Venuta meno tale previsione, anche in caso di reato continuato trovava applicazione nella giurisprudenza la regola che fa riferimento alla consumazione dei singoli reati, con effetto favorevole per il reo.

Con la novella del 2019, a mezzo della legge n.3, il legislatore ha tuttavia compiuto un passo indietro e ha sostituito il primo comma dell’art. 158 c.p., che disciplina l’individuazione del dies a quo del termine di prescrizione, prevedendo espressamente che in caso di reato continuato la prescrizione decorra dal giorno in cui è cessata la continuazione.

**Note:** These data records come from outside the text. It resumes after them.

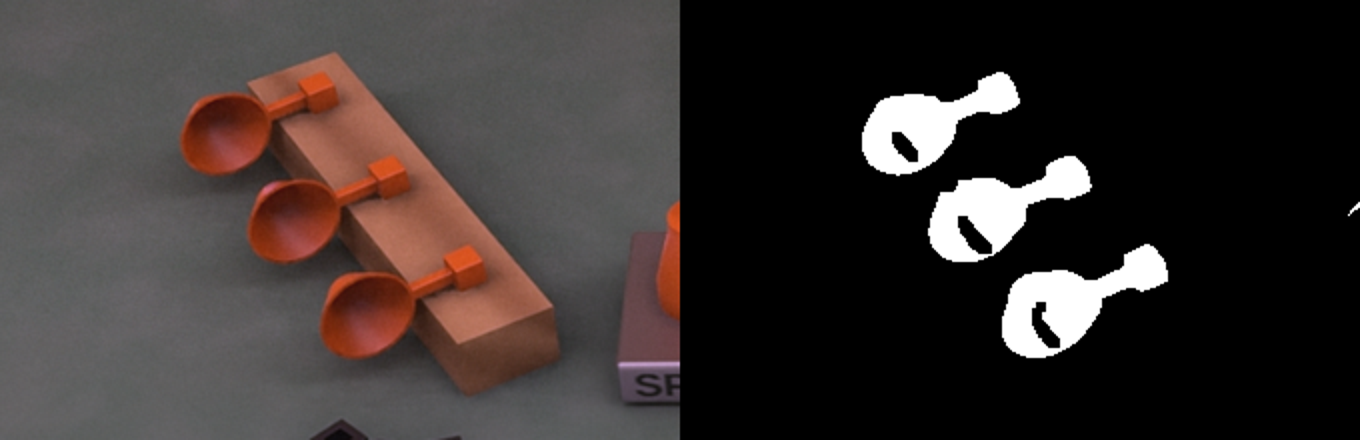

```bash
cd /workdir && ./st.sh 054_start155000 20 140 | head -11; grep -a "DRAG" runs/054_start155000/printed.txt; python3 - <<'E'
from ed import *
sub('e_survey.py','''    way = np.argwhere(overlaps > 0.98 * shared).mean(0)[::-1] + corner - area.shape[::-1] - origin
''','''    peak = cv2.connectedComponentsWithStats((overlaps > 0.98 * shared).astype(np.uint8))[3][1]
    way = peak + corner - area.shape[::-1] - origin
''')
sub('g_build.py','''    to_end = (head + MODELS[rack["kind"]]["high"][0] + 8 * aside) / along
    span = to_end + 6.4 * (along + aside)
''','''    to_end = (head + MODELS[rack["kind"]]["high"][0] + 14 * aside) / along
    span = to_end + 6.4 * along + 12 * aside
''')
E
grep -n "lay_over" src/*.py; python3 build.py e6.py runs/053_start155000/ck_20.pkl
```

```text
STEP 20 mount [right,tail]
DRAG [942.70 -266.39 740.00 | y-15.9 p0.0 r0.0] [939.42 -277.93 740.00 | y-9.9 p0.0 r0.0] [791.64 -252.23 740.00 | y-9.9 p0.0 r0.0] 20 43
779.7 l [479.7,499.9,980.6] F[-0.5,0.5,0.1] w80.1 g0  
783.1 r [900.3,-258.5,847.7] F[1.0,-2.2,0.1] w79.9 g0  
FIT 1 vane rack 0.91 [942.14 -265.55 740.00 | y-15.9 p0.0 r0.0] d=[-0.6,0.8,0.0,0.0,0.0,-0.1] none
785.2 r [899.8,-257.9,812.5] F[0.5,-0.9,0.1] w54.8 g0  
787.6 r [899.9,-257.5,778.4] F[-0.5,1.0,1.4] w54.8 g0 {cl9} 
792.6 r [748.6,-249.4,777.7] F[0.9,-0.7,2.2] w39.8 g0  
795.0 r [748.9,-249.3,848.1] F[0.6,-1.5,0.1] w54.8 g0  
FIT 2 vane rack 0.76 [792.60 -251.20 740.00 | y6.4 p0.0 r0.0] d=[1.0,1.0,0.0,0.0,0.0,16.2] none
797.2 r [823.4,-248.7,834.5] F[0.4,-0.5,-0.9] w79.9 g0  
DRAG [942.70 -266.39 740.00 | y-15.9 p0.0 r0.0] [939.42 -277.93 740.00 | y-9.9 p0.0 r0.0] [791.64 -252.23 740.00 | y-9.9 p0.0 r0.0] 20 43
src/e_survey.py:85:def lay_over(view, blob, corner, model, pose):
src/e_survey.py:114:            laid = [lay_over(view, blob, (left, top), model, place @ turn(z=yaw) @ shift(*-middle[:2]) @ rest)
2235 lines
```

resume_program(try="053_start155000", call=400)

La norma, quindi, introduce una modifica in peius in relazione al regime della prescrizione dei reati avvinti dal vincolo della continuazione, in spregio della natura marcatamente garantista e favorevole al reo dell’istituto e in controtendenza rispetto alla granitica giurisprudenza che considera unitario il reato continuato solo quando ne derivino effetti favorevoli per il reo.

Nel caso di specie, anche reati altrimenti prescritti vedrebbero decorrere la prescrizione dal successivo momento di consumazione dell’ultimo reato esecutivo del medesimo disegno criminoso.

Ferma la irretroattività della disposizione in esame, stante il suo carattere sostanziale e di sfavore, sono stati sollevati dubbi di legittimità costituzionale della novella. Si è infatti osservato che, come sostenuto dalla Corte Costituzionale, nell’esaminare il rapporto tra continuazione e giudicato, l’istituto del reato continuato è sorretto da una ratio di favore per il reo. Tale ratio viene tuttavia tradita dalla nuova disposizione, che finisce per imporre al reo un effetto negativo, in termini di decorrenza della prescrizione, ogni qual volta dovesse invocare la continuazione.

In assenza di una possibile interpretazione costituzionalmente orientata, dunque, dovrà essere adita la Corte Costituzionale affinché valuti la ragionevolezza della nuova disciplina e la sua rispondenza alla ratio dell’istituto.